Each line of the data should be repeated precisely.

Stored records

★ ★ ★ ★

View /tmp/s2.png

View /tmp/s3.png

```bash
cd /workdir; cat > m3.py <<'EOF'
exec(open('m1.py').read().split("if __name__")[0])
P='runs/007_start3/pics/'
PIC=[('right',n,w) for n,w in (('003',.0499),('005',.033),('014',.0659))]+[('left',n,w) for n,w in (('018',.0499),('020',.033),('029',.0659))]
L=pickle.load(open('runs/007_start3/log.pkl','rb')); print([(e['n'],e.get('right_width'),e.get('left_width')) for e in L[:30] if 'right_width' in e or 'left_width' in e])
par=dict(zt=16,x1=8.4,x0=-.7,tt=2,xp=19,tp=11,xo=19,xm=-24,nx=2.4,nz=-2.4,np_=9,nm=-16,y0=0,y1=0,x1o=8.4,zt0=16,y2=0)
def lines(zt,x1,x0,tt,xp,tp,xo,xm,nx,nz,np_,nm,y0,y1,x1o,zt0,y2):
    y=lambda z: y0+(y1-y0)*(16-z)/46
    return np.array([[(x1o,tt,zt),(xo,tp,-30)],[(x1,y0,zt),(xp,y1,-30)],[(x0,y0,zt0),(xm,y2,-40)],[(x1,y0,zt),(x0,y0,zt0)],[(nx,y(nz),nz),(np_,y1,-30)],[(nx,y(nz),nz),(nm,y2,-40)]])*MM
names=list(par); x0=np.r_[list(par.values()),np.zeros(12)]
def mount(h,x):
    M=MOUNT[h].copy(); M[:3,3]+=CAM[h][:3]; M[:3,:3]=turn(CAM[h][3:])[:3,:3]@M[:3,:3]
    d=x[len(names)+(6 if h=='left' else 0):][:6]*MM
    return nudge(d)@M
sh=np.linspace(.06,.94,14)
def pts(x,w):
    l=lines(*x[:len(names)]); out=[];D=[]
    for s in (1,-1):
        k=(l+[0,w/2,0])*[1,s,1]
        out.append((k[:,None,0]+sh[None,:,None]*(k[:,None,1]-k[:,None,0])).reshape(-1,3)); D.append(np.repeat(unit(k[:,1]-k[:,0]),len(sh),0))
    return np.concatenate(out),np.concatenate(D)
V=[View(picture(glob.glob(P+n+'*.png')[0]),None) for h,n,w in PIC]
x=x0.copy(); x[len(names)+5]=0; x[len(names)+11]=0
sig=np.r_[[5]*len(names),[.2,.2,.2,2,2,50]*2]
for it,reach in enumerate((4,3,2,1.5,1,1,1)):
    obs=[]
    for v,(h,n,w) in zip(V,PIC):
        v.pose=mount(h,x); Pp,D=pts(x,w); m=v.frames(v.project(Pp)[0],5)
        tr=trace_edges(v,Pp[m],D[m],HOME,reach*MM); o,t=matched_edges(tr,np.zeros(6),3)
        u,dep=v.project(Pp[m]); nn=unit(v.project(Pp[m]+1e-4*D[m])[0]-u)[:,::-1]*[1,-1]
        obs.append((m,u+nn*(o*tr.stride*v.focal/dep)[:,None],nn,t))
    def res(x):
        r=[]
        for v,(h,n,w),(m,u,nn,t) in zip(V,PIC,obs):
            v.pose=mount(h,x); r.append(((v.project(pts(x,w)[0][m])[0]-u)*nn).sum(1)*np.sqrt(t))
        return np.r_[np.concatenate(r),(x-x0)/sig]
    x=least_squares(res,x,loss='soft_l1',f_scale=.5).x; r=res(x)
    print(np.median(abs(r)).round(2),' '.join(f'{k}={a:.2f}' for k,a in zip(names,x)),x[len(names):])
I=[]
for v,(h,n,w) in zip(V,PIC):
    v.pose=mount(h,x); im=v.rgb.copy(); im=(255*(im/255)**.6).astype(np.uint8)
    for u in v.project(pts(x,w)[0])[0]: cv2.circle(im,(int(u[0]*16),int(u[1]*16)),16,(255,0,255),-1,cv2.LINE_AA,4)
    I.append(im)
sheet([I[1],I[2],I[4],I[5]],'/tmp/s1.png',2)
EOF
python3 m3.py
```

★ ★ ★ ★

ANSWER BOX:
View /tmp/s2.png

View /tmp/s3.png

```bash
cd /workdir; cat > m3.py <<'EOF'
exec(open('m1.py').read().split("if __name__")[0])
P='runs/007_start3/pics/'
PIC=[('right',n,w) for n,w in (('003',.0499),('005',.033),('014',.0659))]+[('left',n,w) for n,w in (('018',.0499),('020',.033),('029',.0659))]
L=pickle.load(open('runs/007_start3/log.pkl','rb')); print([(e['n'],e.get('right_width'),e.get('left_width')) for e in L[:30] if 'right_width' in e or 'left_width' in e])
par=dict(zt=16,x1=8.4,x0=-.7,tt=2,xp=19,tp=11,xo=19,xm=-24,nx=2.4,nz=-2.4,np_=9,nm=-16,y0=0,y1=0,x1o=8.4,zt0=16,y2=0)
def lines(zt,x1,x0,tt,xp,tp,xo,xm,nx,nz,np_,nm,y0,y1,x1o,zt0,y2):
    y=lambda z: y0+(y1-y0)*(16-z)/46
    return np.array([[(x1o,tt,zt),(xo,tp,-30)],[(x1,y0,zt),(xp,y1,-30)],[(x0,y0,zt0),(xm,y2,-40)],[(x1,y0,zt),(x0,y0,zt0)],[(nx,y(nz),nz),(np_,y1,-30)],[(nx,y(nz),nz),(nm,y2,-40)]])*MM
names=list(par); x0=np.r_[list(par.values()),np.zeros(12)]
def mount(h,x):
    M=MOUNT[h].copy(); M[:3,3]+=CAM[h][:3]; M[:3,:3]=turn(CAM[h][3:])[:3,:3]@M[:3,:3]
    d=x[len(names)+(6 if h=='left' else 0):][:6]*MM
    return nudge(d)@M
sh=np.linspace(.06,.94,14)
def pts(x,w):
    l=lines(*x[:len(names)]); out=[];D=[]
    for s in (1,-1):
        k=(l+[0,w/2,0])*[1,s,1]
        out.append((k[:,None,0]+sh[None,:,None]*(k[:,None,1]-k[:,None,0])).reshape(-1,3)); D.append(np.repeat(unit(k[:,1]-k[:,0]),len(sh),0))
    return np.concatenate(out),np.concatenate(D)
V=[View(picture(glob.glob(P+n+'*.png')[0]),None) for h,n,w in PIC]
x=x0.copy(); x[len(names)+5]=0; x[len(names)+11]=0
sig=np.r_[[5]*len(names),[.2,.2,.2,2,2,50]*2]
for it,reach in enumerate((4,3,2,1.5,1,1,1)):
    obs=[]
    for v,(h,n,w) in zip(V,PIC):
        v.pose=mount(h,x); Pp,D=pts(x,w); m=v.frames(v.project(Pp)[0],5)
        tr=trace_edges(v,Pp[m],D[m],HOME,reach*MM); o,t=matched_edges(tr,np.zeros(6),3)
        u,dep=v.project(Pp[m]); nn=unit(v.project(Pp[m]+1e-4*D[m])[0]-u)[:,::-1]*[1,-1]
        obs.append((m,u+nn*(o*tr.stride*v.focal/dep)[:,None],nn,t))
    def res(x):
        r=[]
        for v,(h,n,w),(m,u,nn,t) in zip(V,PIC,obs):
            v.pose=mount(h,x); r.append(((v.project(pts(x,w)[0][m])[0]-u)*nn).sum(1)*np.sqrt(t))
        return np.r_[np.concatenate(r),(x-x0)/sig]
    x=least_squares(res,x,loss='soft_l1',f_scale=.5).x; r=res(x)
    print(np.median(abs(r)).round(2),' '.join(f'{k}={a:.2f}' for k,a in zip(names,x)),x[len(names):])
I=[]
for v,(h,n,w) in zip(V,PIC):
    v.pose=mount(h,x); im=v.rgb.copy(); im=(255*(im/255)**.6).astype(np.uint8)
    for u in v.project(pts(x,w)[0])[0]: cv2.circle(im,(int(u[0]*16),int(u[1]*16)),16,(255,0,255),-1,cv2.LINE_AA,4)
    I.append(im)
sheet([I[1],I[2],I[4],I[5]],'/tmp/s1.png',2)
EOF
python3 m3.py
```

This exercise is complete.